Мартин, скрестив руки на груди, едва сдержал горькую ухмылку. Он так часто повторял свою историю врачам и психологам, что слова превратились в заученную роль.

– Я подсел на «смесь» пять лет назад. Тогда она еще была легальной. – Мартин взглянул на собравшихся, но только Абсалом и Осмунд внимательно его слушали. – Поначалу мне казалось, что я контролирую ситуацию. Курил пару раз в неделю, чтобы расслабиться после работы. Я вкалывал менеджером в одной конторе, и мозги просто кипели от постоянного стресса. Дурь помогала снять напряжение, и я заметить не успел, как полностью на нее подсел. Покурил – наступил приход, а затем охота еще. Я дул целый день: утром, на работе, после нее. Просыпался по ночам, чтобы подкуриться – иначе не мог уснуть. А потом пришло какое-то отупение, мне стало все безразлично. Я потерял работу, друзей, рассорился с родителями. В общем, все как у всех. Думал только о том, как достать дозу. Затем появилась постоянная боль: крутило суставы, мышцы, сердце. Так продолжалось долгое время…

Мартин затих, чтобы перевести дух. Он подбирался к самой неприятной части рассказа, которую всегда хотелось проскочить как можно быстрее. Но Абсалом, словно угадав его намерения, с нажимом спросил:

– Что заставило тебя одуматься?

Мартин нервно сглотнул, заерзал на лавке:

– Однажды произошел переломный момент, и я понял, что пора завязывать. Вначале пытался справиться сам, но каждый раз срывался. Рассказал обо всем родителям. Начались бесконечные детоксикации, клиники, реабилитационные центры. Хватало на пару недель, иногда – на месяц. И снова срыв. А потом отец услышал про «Юдоль» и привез меня сюда.

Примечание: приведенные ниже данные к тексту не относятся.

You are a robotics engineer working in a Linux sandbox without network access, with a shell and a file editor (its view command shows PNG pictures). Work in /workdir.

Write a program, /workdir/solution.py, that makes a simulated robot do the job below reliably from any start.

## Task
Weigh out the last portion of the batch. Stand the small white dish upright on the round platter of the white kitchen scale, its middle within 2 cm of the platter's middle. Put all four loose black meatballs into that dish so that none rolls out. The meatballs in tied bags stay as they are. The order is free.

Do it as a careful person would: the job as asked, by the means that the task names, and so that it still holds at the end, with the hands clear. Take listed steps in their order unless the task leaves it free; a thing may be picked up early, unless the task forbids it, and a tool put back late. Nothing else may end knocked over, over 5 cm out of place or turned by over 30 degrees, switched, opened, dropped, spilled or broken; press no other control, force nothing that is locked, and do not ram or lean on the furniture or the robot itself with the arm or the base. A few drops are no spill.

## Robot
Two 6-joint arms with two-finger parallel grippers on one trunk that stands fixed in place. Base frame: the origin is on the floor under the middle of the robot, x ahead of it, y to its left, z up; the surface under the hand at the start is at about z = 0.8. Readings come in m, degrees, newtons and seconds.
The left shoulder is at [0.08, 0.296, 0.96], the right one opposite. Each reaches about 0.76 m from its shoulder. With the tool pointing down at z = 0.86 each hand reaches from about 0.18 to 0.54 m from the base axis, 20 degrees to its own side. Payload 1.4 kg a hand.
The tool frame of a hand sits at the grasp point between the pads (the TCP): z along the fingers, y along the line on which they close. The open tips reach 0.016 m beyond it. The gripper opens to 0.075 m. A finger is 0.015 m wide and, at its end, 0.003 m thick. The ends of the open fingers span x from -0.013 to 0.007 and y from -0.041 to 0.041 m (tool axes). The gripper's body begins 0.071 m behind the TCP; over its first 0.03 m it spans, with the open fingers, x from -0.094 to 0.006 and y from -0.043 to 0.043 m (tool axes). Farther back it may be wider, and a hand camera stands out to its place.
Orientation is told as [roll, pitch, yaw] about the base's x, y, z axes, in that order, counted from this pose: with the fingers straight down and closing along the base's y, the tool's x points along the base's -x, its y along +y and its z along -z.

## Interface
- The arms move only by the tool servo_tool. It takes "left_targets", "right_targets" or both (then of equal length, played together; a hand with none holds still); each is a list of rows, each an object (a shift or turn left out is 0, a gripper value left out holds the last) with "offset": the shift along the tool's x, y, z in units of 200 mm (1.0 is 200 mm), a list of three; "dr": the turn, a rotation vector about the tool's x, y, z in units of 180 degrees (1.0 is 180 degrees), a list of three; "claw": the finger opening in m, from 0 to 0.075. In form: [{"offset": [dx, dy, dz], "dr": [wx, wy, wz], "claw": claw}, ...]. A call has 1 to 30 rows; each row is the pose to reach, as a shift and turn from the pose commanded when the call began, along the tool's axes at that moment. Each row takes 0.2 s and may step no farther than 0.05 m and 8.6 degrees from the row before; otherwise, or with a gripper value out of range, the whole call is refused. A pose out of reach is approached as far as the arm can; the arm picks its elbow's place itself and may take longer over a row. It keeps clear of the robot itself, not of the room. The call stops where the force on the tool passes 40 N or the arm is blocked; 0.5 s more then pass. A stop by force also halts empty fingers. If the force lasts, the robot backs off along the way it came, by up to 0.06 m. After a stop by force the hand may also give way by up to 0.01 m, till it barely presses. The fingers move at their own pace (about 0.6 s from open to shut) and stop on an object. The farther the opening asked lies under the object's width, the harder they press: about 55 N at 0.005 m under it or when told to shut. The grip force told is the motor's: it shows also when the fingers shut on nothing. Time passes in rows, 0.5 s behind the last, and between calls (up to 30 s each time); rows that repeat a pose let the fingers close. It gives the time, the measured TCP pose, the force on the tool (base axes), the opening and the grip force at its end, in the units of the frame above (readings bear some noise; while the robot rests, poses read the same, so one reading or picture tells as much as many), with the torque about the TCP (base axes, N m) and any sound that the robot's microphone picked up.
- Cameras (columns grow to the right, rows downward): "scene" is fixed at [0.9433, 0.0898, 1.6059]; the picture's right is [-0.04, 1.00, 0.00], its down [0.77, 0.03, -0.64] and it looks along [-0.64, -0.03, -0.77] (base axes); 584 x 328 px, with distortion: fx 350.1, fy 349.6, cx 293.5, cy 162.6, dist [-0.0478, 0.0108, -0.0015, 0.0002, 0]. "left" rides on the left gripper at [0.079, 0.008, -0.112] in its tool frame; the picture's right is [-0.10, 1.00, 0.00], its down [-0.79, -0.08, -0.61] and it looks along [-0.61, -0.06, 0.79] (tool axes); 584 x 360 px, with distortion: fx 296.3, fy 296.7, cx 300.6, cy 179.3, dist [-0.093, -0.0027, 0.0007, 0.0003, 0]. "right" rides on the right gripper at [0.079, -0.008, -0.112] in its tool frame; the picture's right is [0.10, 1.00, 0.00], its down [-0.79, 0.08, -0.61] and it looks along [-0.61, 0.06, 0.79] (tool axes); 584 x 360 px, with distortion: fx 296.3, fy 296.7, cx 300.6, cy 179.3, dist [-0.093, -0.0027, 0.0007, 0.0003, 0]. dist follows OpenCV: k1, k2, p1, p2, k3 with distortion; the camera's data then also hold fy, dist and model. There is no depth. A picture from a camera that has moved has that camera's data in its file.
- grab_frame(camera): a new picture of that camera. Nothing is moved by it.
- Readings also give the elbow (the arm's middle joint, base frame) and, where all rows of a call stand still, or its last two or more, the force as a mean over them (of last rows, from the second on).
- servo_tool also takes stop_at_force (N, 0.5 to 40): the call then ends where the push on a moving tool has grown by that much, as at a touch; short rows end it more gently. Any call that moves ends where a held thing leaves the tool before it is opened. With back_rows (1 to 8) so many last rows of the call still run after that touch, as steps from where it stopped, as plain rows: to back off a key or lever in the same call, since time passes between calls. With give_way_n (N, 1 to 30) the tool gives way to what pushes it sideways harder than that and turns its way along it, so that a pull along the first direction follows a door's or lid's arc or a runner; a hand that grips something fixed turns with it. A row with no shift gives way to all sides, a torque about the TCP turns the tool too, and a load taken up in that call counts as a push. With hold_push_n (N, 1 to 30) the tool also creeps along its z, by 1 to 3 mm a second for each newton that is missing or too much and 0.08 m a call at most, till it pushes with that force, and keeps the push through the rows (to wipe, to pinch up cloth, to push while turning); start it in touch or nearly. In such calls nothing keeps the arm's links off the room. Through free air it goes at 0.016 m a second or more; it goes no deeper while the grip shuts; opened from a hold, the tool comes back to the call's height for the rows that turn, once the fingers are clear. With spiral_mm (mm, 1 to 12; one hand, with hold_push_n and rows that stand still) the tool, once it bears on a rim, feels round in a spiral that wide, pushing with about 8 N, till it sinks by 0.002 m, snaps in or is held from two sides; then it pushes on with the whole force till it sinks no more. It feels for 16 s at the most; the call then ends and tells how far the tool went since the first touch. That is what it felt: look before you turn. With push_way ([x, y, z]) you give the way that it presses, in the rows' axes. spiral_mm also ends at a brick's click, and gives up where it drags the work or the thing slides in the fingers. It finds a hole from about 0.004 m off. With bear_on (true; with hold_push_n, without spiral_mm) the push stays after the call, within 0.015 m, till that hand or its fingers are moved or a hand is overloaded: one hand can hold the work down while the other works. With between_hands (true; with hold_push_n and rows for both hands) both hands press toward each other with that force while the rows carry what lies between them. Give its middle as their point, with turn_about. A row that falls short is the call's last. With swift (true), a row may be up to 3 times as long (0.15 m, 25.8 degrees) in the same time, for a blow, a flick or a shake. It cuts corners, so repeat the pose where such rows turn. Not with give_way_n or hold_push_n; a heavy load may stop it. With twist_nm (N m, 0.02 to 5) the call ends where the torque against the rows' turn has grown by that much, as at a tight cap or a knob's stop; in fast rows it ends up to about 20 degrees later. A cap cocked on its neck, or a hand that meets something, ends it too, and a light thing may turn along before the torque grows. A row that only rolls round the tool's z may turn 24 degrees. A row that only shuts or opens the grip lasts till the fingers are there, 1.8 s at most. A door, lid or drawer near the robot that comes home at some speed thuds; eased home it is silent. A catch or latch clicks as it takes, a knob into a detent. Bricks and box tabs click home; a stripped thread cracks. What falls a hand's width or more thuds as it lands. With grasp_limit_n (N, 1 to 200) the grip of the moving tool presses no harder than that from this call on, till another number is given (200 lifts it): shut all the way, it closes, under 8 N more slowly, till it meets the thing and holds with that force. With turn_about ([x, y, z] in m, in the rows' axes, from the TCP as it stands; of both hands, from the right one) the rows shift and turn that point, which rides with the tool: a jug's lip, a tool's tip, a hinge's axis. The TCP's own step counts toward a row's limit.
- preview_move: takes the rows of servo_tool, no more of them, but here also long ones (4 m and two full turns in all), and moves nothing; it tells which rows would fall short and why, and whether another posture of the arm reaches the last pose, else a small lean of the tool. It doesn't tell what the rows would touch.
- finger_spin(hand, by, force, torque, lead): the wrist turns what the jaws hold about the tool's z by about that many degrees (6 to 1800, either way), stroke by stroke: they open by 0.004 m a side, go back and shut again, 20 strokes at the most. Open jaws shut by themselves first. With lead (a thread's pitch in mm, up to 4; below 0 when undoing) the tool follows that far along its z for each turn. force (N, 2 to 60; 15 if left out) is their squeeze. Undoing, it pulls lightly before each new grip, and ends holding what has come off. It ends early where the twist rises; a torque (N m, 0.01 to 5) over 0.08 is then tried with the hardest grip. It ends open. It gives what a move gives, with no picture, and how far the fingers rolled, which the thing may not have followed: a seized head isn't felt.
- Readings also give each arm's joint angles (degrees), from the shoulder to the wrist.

Мартин вспомнил, каким долгим был путь. Община Абсалома – бывшего врача-нарколога, ударившегося в религию – располагалась в лесной глуши на севере страны. Чтобы добраться до «Юдоли», они шесть часов ехали до Линнбурга, оттуда – еще пятьдесят километров по разбитому шоссе, окруженному заросшими полями и вымершими хуторами, а затем медленно продирались по грунтовке сквозь дремучий лес. Дорога закончилась у заброшенной фермы, где их ждал Абсалом. Отдав отцу телефон (таким было условие вступления в общину), Мартин коротко с ним попрощался и забрался в моторку Абсалома. Лодка старика пересекла реку и остановилась на противоположном берегу, поросшем камышом. Абсалом не торопился: взобравшись на пригорок недалеко от берега, он спрятал прихваченные с собой канистры с бензином в схроне, выкопанном в земле, а затем повел Мартина по тропинке сквозь густые заросли. Багряное солнце опускалось за деревья, когда перед ними выросли покосившиеся домишки заброшенного хутора, в котором бывший врач развернул общину для наркоманов в завязке.

– Теперь ты с нами, – улыбнулся Абсалом, не сводя с Мартина прищуренных глаз. – Добро пожаловать в «Юдоль». Наверняка ты уже наслышан об успехах нашей общины, иначе не оказался бы здесь. Мартин, ты должен усвоить главное: результата невозможно добиться без постоянной работы над собой. Но если у тебя будут опускаться руки, знай, что мы всегда тебя поддержим. Я, староста Осмунд, твои братья и сестры.

Абсалом обвел широкой ладонью парней и девушек, сидевших напротив Мартина, и впервые за время встречи они задержали на нем взгляды. Наркоманы в завязке смотрели на него настороженно и подозрительно, и лишь в глазах худенькой брюнетки в джинсовой куртке Мартин уловил искорку интереса.

– Труд, молитвы и работа над собой – вот основа полного исцеления, – продолжал Абсалом. – Только так ты навсегда избавишься от зависимости.

Мартин заметил, как на губах брюнетки скользнула улыбка, а трое других наркоманов потупили взгляды, пряча ухмылки: слова старика их почему-то рассмешили.


* * *


Первая неделя в общине состояла из однообразных дел. Подъем в полседьмого утра, зарядка и завтрак, молитвы и медитация, работа в свинарнике или на пасеке, обед, групповая терапия, снова молитвы и медитация, благоустройство территории или сбор ягод с грибами, ужин, групповая терапия – и, наконец, сон. Изо дня в день – одно и то же. Все обитатели «Юдоли» покорно подчинялись правилам, царившим в общине.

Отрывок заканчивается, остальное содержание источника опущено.